| Preview |
Abstract
Many currently producing shale-gas reservoirs are overmature oil-prone source
rocks. Through burial and heating these reservoirs evolve from
organic-matter-rich mud deposited in marine, lacustrine, or swamp environments.
Key characterization parameters are: total organic carbon (TOC), maturity level
(vitrinite reflectance), mineralogy, thickness, and organic matter type.
Hydrogento-carbon (HI) and oxygen-to-carbon (OI) ratios are used to classify
organic matter that ranges from oil-prone algal and herbaceous to gas-prone
woody/coaly material.
Although organic-matter-rich intervals can be hundreds of meters thick,
vertical variability in TOC is high (<1-3 meters) and is controlled by
stratigraphic and biotic factors.
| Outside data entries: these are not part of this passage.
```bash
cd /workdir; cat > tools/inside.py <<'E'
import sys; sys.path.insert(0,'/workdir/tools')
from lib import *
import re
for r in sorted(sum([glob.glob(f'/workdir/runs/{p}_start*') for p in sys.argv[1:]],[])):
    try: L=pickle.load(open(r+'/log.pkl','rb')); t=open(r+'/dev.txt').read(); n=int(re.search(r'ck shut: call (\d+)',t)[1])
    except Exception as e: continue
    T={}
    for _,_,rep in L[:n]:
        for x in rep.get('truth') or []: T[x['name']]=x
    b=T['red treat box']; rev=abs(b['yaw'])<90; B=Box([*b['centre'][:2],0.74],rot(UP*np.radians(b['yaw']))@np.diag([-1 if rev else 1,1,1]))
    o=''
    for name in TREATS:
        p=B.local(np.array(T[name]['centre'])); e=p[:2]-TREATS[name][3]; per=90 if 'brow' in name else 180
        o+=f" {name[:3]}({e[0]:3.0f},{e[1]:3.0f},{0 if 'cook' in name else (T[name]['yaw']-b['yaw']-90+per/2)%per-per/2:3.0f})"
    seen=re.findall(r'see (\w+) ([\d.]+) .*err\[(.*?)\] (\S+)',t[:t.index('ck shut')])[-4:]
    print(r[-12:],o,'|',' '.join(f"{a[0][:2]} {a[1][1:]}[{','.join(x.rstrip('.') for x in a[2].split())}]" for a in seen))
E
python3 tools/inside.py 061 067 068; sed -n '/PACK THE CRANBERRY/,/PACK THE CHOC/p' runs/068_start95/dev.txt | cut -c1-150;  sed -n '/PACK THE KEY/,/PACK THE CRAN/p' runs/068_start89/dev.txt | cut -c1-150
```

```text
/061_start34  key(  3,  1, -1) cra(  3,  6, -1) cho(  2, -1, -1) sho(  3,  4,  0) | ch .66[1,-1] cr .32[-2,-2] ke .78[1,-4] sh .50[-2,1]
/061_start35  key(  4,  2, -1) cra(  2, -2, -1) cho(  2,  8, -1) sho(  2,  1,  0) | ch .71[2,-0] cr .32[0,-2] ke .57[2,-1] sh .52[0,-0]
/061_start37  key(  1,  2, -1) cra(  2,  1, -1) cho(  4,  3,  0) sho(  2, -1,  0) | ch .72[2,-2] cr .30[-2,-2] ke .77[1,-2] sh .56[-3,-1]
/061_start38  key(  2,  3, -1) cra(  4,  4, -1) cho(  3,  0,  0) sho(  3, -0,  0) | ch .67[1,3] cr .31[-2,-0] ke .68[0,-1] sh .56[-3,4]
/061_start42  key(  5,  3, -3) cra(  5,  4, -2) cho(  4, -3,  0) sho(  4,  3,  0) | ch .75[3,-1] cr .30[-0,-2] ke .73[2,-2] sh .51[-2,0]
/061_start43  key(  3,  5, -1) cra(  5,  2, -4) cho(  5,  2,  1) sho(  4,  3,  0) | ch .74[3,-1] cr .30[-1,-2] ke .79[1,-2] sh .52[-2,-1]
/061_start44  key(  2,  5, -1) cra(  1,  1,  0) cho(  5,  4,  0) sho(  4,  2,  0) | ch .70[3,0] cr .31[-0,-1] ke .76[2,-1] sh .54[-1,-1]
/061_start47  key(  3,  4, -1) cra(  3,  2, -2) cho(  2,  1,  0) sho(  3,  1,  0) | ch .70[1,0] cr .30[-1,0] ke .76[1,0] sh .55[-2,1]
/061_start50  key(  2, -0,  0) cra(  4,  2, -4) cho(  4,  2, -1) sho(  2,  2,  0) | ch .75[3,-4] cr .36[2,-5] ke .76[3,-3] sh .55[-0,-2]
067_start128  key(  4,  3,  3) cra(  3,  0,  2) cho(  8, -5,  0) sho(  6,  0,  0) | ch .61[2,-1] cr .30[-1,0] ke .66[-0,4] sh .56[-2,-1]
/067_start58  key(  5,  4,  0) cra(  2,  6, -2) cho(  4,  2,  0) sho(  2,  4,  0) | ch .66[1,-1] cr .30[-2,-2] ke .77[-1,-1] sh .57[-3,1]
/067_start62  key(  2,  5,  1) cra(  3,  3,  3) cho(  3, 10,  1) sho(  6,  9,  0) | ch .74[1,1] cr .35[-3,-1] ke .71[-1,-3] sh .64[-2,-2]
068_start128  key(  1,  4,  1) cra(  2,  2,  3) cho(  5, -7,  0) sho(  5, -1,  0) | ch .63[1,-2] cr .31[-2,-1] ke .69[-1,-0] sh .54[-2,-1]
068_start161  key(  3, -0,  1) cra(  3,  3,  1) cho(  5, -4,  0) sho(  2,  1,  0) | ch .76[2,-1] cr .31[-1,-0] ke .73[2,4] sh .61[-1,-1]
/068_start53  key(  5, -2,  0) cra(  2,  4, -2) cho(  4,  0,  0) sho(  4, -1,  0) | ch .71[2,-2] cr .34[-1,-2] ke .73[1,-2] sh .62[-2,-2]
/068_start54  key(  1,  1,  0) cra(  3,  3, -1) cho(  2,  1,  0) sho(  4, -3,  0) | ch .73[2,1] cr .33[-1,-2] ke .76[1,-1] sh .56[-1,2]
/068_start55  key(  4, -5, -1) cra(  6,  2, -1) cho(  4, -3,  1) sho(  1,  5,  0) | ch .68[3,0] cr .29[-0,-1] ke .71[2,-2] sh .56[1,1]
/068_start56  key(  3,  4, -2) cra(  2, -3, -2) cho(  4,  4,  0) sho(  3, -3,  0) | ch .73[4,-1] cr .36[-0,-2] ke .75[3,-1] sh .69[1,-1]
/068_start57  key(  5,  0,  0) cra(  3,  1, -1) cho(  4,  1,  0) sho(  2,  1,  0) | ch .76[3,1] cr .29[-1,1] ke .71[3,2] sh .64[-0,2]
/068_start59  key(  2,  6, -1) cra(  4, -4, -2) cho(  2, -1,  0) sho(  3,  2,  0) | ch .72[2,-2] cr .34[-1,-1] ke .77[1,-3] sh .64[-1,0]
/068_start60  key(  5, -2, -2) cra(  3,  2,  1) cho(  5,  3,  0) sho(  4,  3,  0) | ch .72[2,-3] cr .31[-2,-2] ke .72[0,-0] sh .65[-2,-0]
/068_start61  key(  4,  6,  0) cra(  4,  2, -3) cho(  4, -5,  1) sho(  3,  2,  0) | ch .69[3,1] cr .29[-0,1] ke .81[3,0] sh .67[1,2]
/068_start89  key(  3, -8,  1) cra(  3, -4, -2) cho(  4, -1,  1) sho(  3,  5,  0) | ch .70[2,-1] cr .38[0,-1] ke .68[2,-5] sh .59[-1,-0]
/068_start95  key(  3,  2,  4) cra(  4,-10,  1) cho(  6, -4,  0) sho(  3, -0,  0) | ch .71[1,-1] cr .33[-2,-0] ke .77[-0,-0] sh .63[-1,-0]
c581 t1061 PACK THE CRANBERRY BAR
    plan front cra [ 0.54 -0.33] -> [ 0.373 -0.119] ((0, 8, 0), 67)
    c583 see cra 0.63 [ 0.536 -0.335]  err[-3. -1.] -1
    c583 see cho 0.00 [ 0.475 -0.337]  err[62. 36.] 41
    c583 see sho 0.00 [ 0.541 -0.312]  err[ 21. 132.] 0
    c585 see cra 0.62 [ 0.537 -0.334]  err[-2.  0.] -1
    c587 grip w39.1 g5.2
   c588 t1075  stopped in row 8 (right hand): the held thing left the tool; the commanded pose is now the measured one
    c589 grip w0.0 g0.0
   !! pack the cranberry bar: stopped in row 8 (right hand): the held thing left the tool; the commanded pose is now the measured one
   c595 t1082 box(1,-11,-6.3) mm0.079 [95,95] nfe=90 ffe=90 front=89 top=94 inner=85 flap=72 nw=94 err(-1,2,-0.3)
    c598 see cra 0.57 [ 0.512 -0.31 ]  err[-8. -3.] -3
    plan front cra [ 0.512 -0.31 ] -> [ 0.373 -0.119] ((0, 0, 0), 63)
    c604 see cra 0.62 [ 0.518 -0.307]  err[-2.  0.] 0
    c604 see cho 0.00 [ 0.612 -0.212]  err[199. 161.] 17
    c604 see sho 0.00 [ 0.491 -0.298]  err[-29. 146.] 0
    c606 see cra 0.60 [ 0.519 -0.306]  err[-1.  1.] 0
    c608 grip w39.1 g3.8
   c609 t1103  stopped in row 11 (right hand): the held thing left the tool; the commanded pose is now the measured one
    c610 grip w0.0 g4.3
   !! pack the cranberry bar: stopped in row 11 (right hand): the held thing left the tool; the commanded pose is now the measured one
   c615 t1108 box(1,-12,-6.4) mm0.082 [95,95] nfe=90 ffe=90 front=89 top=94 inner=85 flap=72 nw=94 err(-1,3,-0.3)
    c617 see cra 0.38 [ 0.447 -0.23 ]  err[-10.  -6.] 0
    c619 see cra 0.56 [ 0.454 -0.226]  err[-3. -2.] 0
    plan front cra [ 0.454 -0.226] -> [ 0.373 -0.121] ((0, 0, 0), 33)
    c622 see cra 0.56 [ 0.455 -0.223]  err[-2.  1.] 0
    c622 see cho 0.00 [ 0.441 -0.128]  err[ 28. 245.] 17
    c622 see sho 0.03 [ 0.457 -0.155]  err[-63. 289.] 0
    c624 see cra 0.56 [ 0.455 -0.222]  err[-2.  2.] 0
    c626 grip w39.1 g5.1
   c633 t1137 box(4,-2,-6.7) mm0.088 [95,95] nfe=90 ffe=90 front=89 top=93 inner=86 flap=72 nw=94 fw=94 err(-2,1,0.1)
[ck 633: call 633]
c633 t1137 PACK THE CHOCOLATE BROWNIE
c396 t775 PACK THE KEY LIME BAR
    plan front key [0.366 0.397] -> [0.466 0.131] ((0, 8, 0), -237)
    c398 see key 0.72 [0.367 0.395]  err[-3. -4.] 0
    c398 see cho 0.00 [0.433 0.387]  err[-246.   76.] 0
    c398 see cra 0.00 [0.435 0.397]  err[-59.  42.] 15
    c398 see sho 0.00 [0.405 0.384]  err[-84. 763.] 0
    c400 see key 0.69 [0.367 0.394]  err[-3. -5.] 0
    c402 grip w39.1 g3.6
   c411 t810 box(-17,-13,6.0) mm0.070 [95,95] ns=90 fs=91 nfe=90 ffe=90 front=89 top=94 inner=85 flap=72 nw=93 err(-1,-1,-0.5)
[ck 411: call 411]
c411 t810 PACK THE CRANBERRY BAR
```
In general, the fundamental geologic building
block of shale-gas reservoirs is the parasequence, and commonly 10’s to 100’s
of parasequences comprise the organic-rich formation whose lateral continuity
can be estimated using techniques and models developed for source rocks.
Typical analysis techniques for shale-gas reservoir rocks include: TOC, X-ray
diffraction, adsorbed/canister gas, vitrinite reflectance, detailed core and
thin-section descriptions, porosity, permeability, fluid saturation, and
optical and electron microscopy. These sample-based results are combined with
full well-log suites, including high resolution density and resistivity logs
and borehole images, to fully characterize these formations. Porosity, fluid
saturation, and permeability derived from core can be tied to log response;
however, several studies have shown that the results obtained from different
core analysis laboratories can vary significantly, reflecting differences in
analytical technique, differences in definitions of fundamental rock and fluid
properties, or the millimeter-scale variability common in mudstones that make
it problematic to select multiple samples with identical attributes.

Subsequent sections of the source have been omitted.